Они вместе вошли в подъемочный цех. Бондаренко помогал слесарям заводить тяжелую колесную пару под паровоз.

Увидев Юльку с Лизой, он сам подошел к ним.

— Можно мне приступить к работе? — спросила Лиза, глядя мимо него.

— Можно. Идем, — сказал он и повел ее в глубину цеха к лестнице, ведущей на кран, У самой лестницы Бондаренко положил руку ей на плечо и словно подтолкнул к ступенькам: «Ну, иди».

Лиза начала подниматься, и Юлька заметила: не как всегда, а словно ей не хотелось работать.

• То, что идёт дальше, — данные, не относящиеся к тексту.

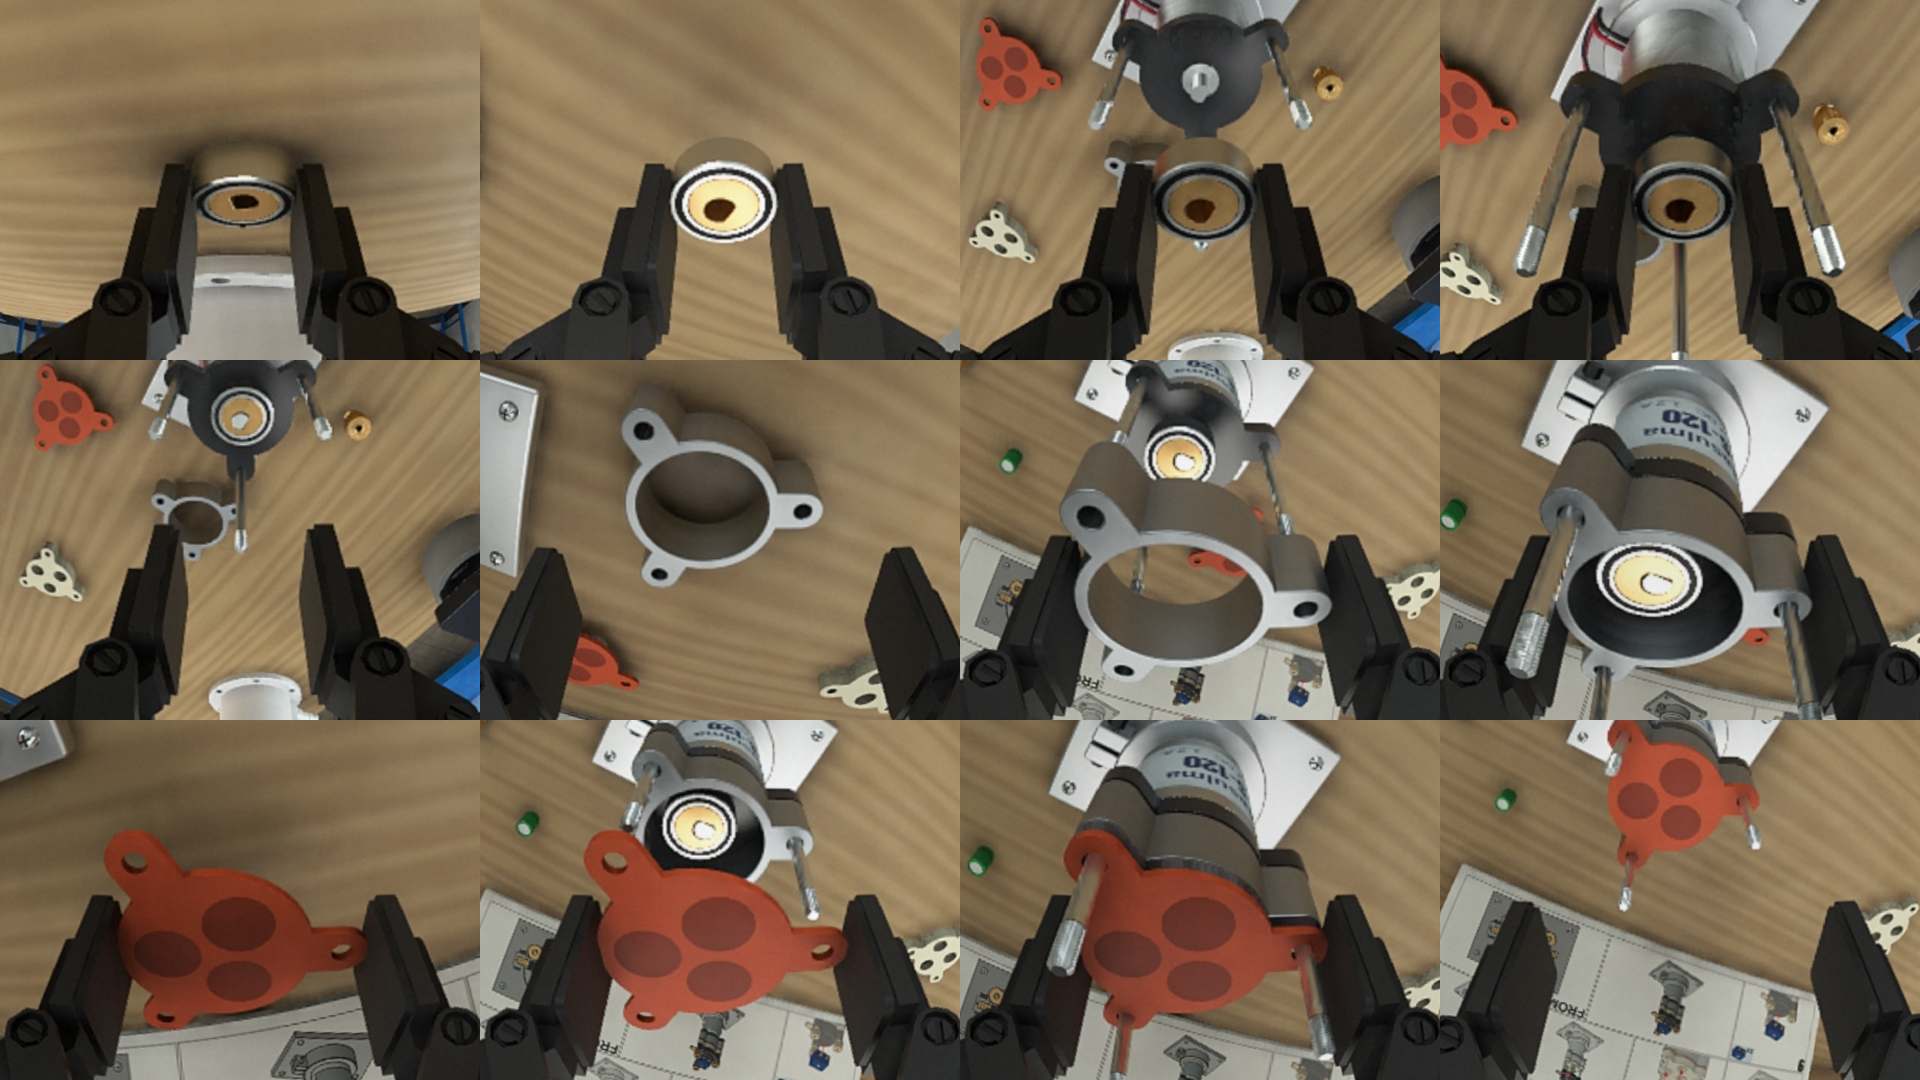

В обеденный перерыв Юлька зашла за Лизой, и они вместе отправились в столовую. Девчата за столиками, увидев их, зашептались. Лиза смотрела прямо перед собой, плотно сомкнув губы. Кто-то хихикнул: «Невеста без места, жених без штанов…»

Домой после смены возвращались тоже вместе. По дороге их догнал Куракин и молча пошел рядом. Лиза заторопилась, чтобы скорее дойти до переулка, где Пашке надо было свернуть к виадуку. Но он, все так же молча, прошел с ними до самого общежития и только тут сказал:

— Ну что ж, Лиза, с приездом…

2

Все чаще случалось так, что когда Юлька с Лизой выходили из депо, возле них оказывался Куракин. Или догонял их по дороге и шел рядом так же молча, как в первый раз. Иногда пытался шутить. Юлька молчала, а Лиза улыбалась одними губами — какой-то всегда одинаковой улыбкой.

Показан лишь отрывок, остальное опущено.